What Went Wrong With Decentraland
On the morning of August 17th, 2017, the ~3500 people who were a part of Decentraland community woke up excited. It was finally the day of the Decentraland ICO, or Initial Coin Offering. This was ultimately the first opportunity for the community to make their stake in the wild west of the virtual world.
Decentraland’s community was very unique. Unlike most other projects these days, the community around it was almost completely centralized, in a Slack channel controlled by the Decentraland team. It was one universal forum where everyone could talk to their future neighbors, business partners, and the creators of the virtual world themselves. About two hours before the ICO, the Decentraland team archived and locked all the channels except two that they control, #announcements and #dev-updates. This was very strange, they’d never told us they were going to do that before this point. It was very disconcerting not to be able to talk with our fellow community members while we approached the moment we’d all been waiting for.

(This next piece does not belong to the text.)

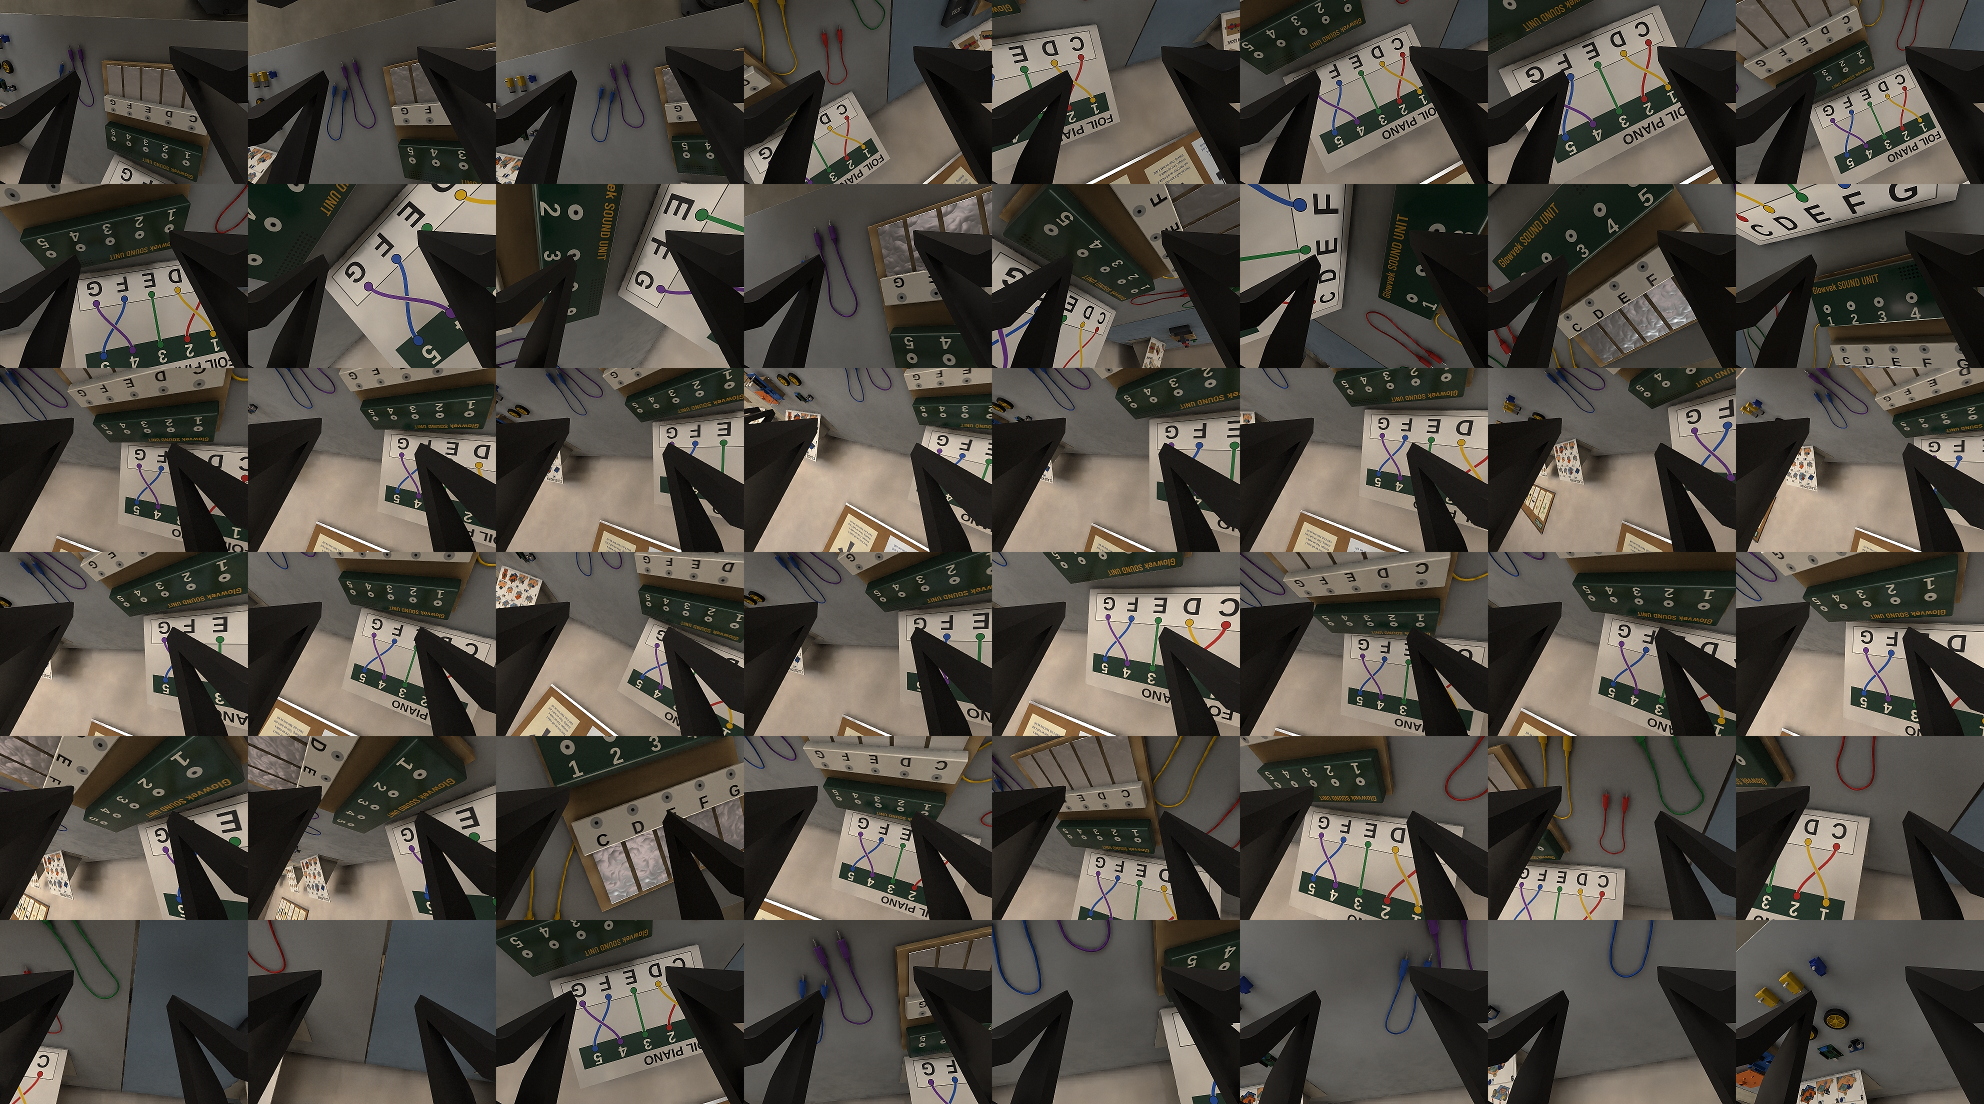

Despite this, everyone was still excited to buy in. The community had a huge amount of optimism in the project and a lot of love and trust for the development team. Because of that, the community wanted to put their money where their mouths were to prove they were invested in Decentraland’s long-term success. This was important because of what Decentraland is. It’s a fully decentralized virtual world. It was important because none of it had any inherent value. Decentraland, and it’s cryptocurrency MANA, was only as valuable as people made it. But within the first 10 seconds of it’s coins existence, the value to it’s community tanked.
5 large investors, known as “whales”, were able to buy in early to the ICO. Though many of the details are unkown(one whale seems to be a known smart-contract pool), it looks like collusion with the creators of Decentraland, as one 10,000ETH(~$3,000,000) purchase was allowed to occur 3 hours before the start of the ICO(a partnership with an app, apparently).
Thus, a small handful of MANA-holders (last time I checked it was up to nine from five) took full control of Decentraland. Meaning 99.7% of Decentraland’s community had absolutely no stake in Decentraland.
So immediately, we got to work. We made a Slack channel to discuss our plans, here:
It was clear that we didn’t want to buy in to a project that was controlled by a select few, after being stabbed in the back by the team we trusted.
Currently, people are discussing ways to take power back from Decentraland. This includes things like hashtag campaign’s(#decentraland #boycottmana), identifying issues with Decentraland, and presenting proposals for what to do going forward.
We’re a small splinter community, but we’re working hard and fast moving forward. In less than 24 hours we’ve had hundreds of contributions from dozens of users. I presented a proposal to the #dev channel, and we’re doing our first survey to design the democratic process of a decentralized metaverse.
But this isn’t about the Decentraland Emigrants, it’s about Decentraland itself. There was a HUGE amount of red flags, but no one took them seriously. People were cluelessly optimistic. This included:
- No one on the Decentraland team had any game dev or VR experience, despite claiming to be building a VRMMO
- The project claimed to have started in June 2015, but had no notable releases or product development until March 2017
- The ICO was delayed
- The team arbitrarily planned an ICO whitelist pre-sale and discount within a few weeks of the ICO, after repeatedly claiming pre-sales were bad
- Cancelling said whitelist pre-sale just days before the ICO
- The team refused to create any sort of protections on huge individual purchases
- The source code to the Unity browser of Decentraland was very unimpressive
- There has been no VR-specific development done for Decentraland at all to this day
- The team refused to package an executable of the Decentraland browser for the community
- The Decentraland team claimed that they were trashing the Unity Web Player version for Aframe and WebVR, even though they have no experience with aframe and have no aframe product to show
So with all these red flags, why didn’t I warn people? Two fundamental reasons, firstly, the Decentraland community was so optimistic and positive, that they reacted badly to people asking critical questions on the community Slack channel.
Secondly, I wanted to make money. Spending my time and energy to warn people would make them less likely to buy in. So instead, I prepared to buy in to the ICO weeks in advance, and planned on releasing a bunch of content to increase awareness around Decentraland(and help solve all of the complaints I had with the project) after I’d bought in. In fact, hundreds of people were planning on doing the same thing. Instead, most of those people have already left the Decentraland community. As far as they’re concerned, it was a scam.
And it’s a damn shame, because this was the closest thing to an open metaverse we’ve ever gotten.